Dondurma: The stretchy, chewy ice-cream that never drips



Istanbul — 

Not all ice-creams are created equal.

American-style is wealthy in cream and light-weight in texture. Italian gelato is churned slower and served hotter. Indian kulfi is thick and never whipped.

And in Turkey, Maraş dondurma is stretchy like taffy and nearly melt-proof. Its resilience is due to an orchid-based flour known as salep that’s produced in Turkey and Turkey alone.

Most guests’ introduction to the ice-cream’s uncommon properties is thru the antics of road distributors in vacationer hubs akin to Istanbul’s İstiklal Avenue or Ortaköy Square.

Dressed in embroidered waistcoats and purple fezes, conventional costumes from the south-central Kahramanmaraş area the place dondurma was born, they’re half magician and half ice-cream peddler.

Standing over their carts, they use lengthy metallic rods to pound and knead the dondurma like colourful dough, spinning it with the zest of a Naples pizzaiolo.

Salep flour and mastic plant resin give Turkish ice-cream unusual properties.

The present begins when clients strategy, drawn right into a cat-and-mouse recreation the place the rods are used to proffer ice-cream, snatch it away, flip it the other way up and lead the treat-seeker on a merry dance.

What we’re coping with right here is clearly no lily-livered delicate serve, however a cumbersome titan of the frozen dessert world. But to benefit from the best dondurma there’s to supply, it’s finest to present the street-cart performers a miss and head to an artisanal ice-cream parlor.
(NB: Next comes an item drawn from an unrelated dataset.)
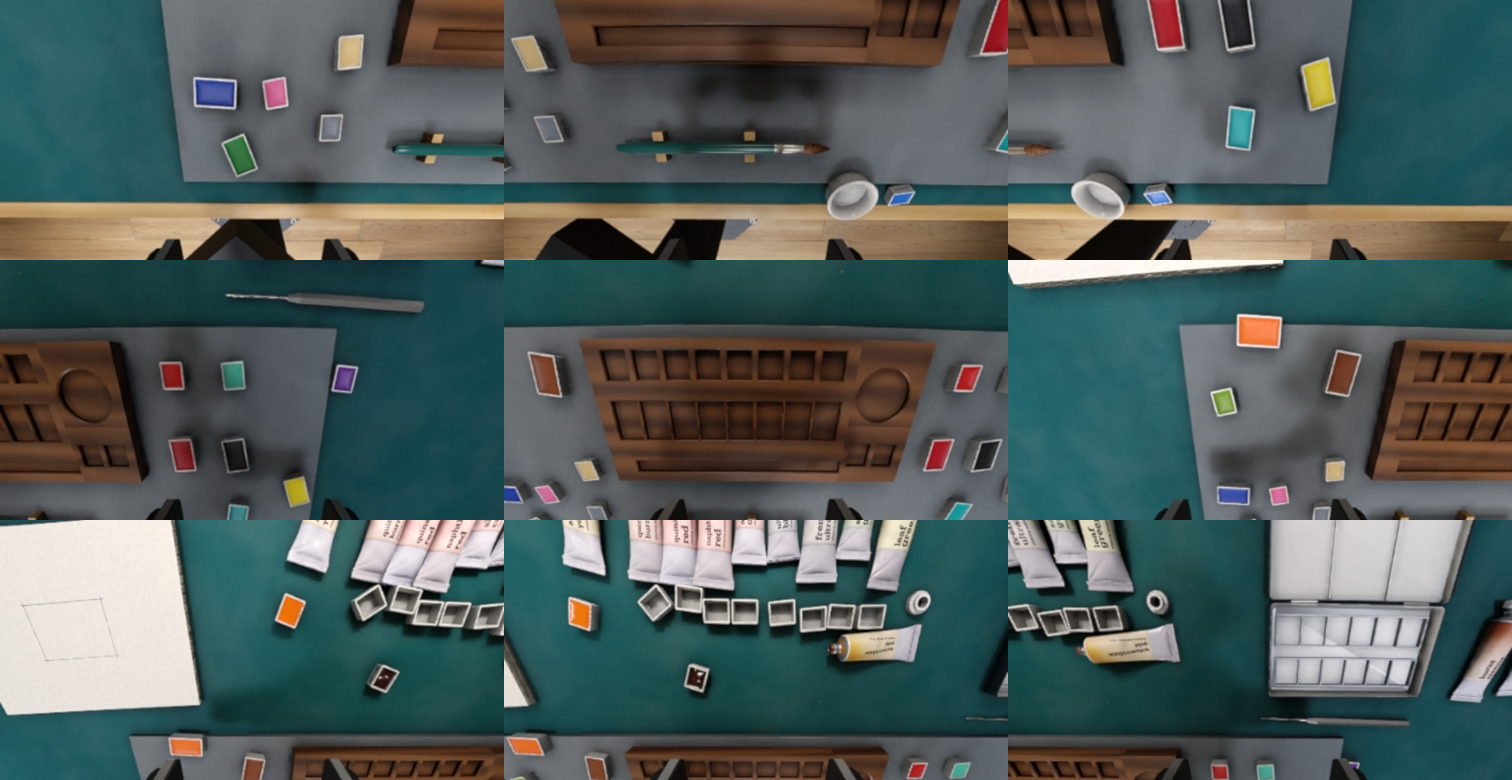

Serez Gurme Dondurma, a connoisseur ice-cream chain with 9 branches throughout Istanbul, was based in 2010 by Serdar Kemahlı. At his store in Caddebostan, a seaside neighborhood within the Asian a part of town, he tells NCS that his frozen-treat epiphany got here in his mid-40s when he noticed a line outdoors a parlor throughout a go to to a small city on the Aegean coast.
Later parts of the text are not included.